A pista lá é de pedrinha, mas reta e boa pra correr. Vi um córregozinho e fui seguindo pra ver se avistava o tal laguinho. E fui fazendo um circulo. Até que passei por uma mata e achei o tal lago! Viu como eu sou super situada? Ahã.



Depois de ter dado a volta no laguinho (ou não...), percebi que haviam 2 pistas: uma pertinho do lago, de asfalto, e outra mais por fora, a de pedrinhas. Como já estava há uns 15 minutos na de asfalto (nem sei como mudei de uma pista pra outra...), resolvi que era hora de voltar para a de pedrinha para não perder a minha saída. De repente, mato. Mato pra todo lado. Um córregozinho que não era o primeiro, definitivamente. Grama a perder de vista. Continuei na pista de pedrinha. Uma hora ia achar a minha saída. Depois de mais 20 minutos. Nada. Mato, bichinho sobrevoando, córrego. Gente? Quase nenhuma. E os prédios afastados?
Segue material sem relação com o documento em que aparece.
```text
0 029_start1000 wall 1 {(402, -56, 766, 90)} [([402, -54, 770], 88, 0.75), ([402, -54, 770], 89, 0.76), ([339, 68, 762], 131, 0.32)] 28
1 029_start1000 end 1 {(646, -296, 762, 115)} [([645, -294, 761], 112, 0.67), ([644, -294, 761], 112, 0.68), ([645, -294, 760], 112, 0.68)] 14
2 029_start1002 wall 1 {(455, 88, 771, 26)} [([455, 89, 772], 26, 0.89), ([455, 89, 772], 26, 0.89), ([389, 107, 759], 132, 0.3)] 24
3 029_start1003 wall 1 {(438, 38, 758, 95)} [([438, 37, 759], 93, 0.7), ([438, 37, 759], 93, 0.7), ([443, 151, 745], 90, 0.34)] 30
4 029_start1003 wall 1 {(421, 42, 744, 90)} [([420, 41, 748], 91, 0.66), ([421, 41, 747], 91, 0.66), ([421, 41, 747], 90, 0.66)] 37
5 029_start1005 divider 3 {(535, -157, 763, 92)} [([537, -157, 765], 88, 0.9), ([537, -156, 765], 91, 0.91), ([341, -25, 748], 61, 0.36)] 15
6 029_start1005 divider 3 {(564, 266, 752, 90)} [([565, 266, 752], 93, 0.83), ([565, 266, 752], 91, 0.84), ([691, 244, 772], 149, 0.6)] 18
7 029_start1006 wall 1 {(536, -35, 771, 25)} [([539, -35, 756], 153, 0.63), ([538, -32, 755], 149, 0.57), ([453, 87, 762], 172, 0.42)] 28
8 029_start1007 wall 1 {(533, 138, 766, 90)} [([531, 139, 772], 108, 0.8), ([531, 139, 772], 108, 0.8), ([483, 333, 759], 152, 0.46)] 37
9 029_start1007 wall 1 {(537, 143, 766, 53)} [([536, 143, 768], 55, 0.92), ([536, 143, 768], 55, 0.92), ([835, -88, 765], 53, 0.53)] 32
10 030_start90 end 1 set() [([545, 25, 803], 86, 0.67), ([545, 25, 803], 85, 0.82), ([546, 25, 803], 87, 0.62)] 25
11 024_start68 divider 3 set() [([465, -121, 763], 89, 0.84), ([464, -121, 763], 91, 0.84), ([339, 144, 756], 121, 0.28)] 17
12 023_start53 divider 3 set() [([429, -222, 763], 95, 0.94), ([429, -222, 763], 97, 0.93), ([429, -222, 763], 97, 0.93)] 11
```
Todos amarelinhos iguais ao que eu tinha fotografado pra não me perder (ironia do destino). Pra onde olhava, predinho amarelinho. Tô perdida, pensei. Não! Isso é um parque: tem começo, meio e fim, disse pra mim mesma. E continuei. Nada. Mato, mato, grama, grama. Liguei pro marido. Sabe o que ele fez? Gargalhou! 

Depois de tê-lo divertido. Ele tentou saber onde eu estava. Não reconheceu o que eu estava descrevendo, mas lembrou do GPS do celular. Coloquei o hospital como destino. O GPS me disse que chegaria lá em dois minutos, pra continuar naquele caminho. E pra onde o GPS me mandou? Pra uma granja! Numa rua sem saída. Tinha galinha, galo, pintinho e dois portões que davam nas "costas" do hospital. Tentei abrir os portões e, lógico, estavam fechados. Comecei a voltar. O GPS recalculou. Me fez entrar numa estrada pequena, de terra mesmo, 500 metros, vira à direita, à direita de novo. Onde fui parar? Na granja de novo!!! Não é possível!!! Vou morar nesse parque?

Meus amigos de penas

Voltei e peguei outro caminho. Reiniciei o GPS que tentou me fazer voltar e eu me recusei. E andei e andei e o troço realculava a rota, recalculava a rota. Até que....em um mato em que era possível ver um prédio amarelinho de novo, ele me mandou seguir! Ahá!!! A minha saída. Super fácil! Levei só 1h30 dentro do parque!

Saí e mandei uma mensagem pro marido: Parco della cave, never more!

E aí? Quem quer que eu seja sua próxima guia de viagem?